We know D.C. Get our free newsletter to stay in the know.

Processing…
Success! You're on the list.

Warehouse

Remaining Performances:

Saturday, July 14th 3:15 PM
Sunday, July 15th 9:15 PM
Saturday, July 22nd 12:00 PM
Thursday, July 26th 8:00 PM
Saturday, July 28th 11:59 PM

They say: Shakespeare’s classic takes a…beating in this punk rock interpretation. This timeless story of love and magic is given leather jackets, fluorescent hair, and three chords and plunged into the crazy world of the New York punk scene.

Ian’s Take: Shakespeare: Rebel. Rabblerouser. Reprobrate. Punk. At least, that’s the approach taken by Beat on the Bard Theatre Company in their inaugural production, which moves the woodland fairy mischief of A Midsummer Night’s Dream to the mean streets of 1970s New York. The basics remain the same as you remember them from Mrs. Kirby’s 10th grade English class: four rich youngsters trying to figure out who loves whom; an amateurish theater group preparing a play for a society wedding; and a group of fairies throwing a wrench into it all with some spell-casting gone wrong. Only now there are a lot of skinny jeans and suspenders worn draped around the hips, and that theater group, known as the Mechanicals, is now a punk band.

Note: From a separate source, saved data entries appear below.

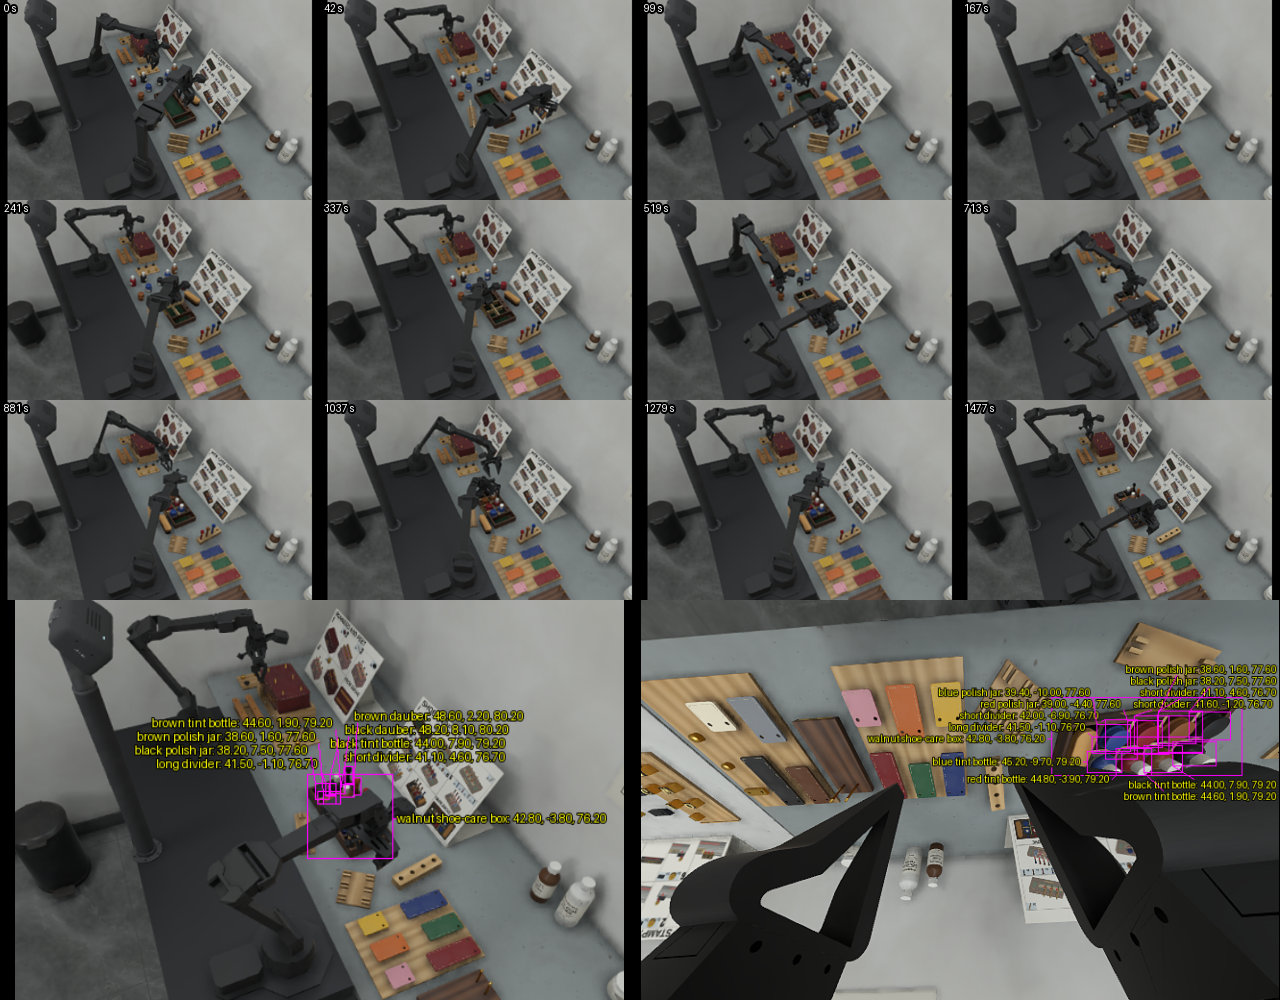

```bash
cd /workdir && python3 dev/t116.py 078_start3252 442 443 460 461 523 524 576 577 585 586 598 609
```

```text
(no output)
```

The production cuts the show down to an economical 75 minutes, and the edit favors what Beat on the Bard knows is its greatest strength: the actor playing Nick Bottom, the enthusiastic frontman of the Mechanicals. (I’ll apologize here for not identifying anyone in the production by name; there didn’t appear to be any programs at the show, and neither the show page nor the company’s Facebook page identifies the players. Ah, Fringe!) Bottom is unquestionably the star of this Midsummer, and the actor playing him, sporting a faux-hawk and speaking his iambic pentameter with a Sid Vicious Cockney sneer, has a mastery of the material that steals the show. Granted, that’s not always a high bar, as a few of the actors aren’t acting so much as reciting lines by rote. Luckily, they’re in less important parts, and the primary players are less wooden.

More of a problem than leaden line readings is a clumsily employed device that finds the Mechanicals, when not actually part of the play, serving as the show’s backing band. It’s a nice idea, except when the soundtrack is so loud it drowns out the dialogue.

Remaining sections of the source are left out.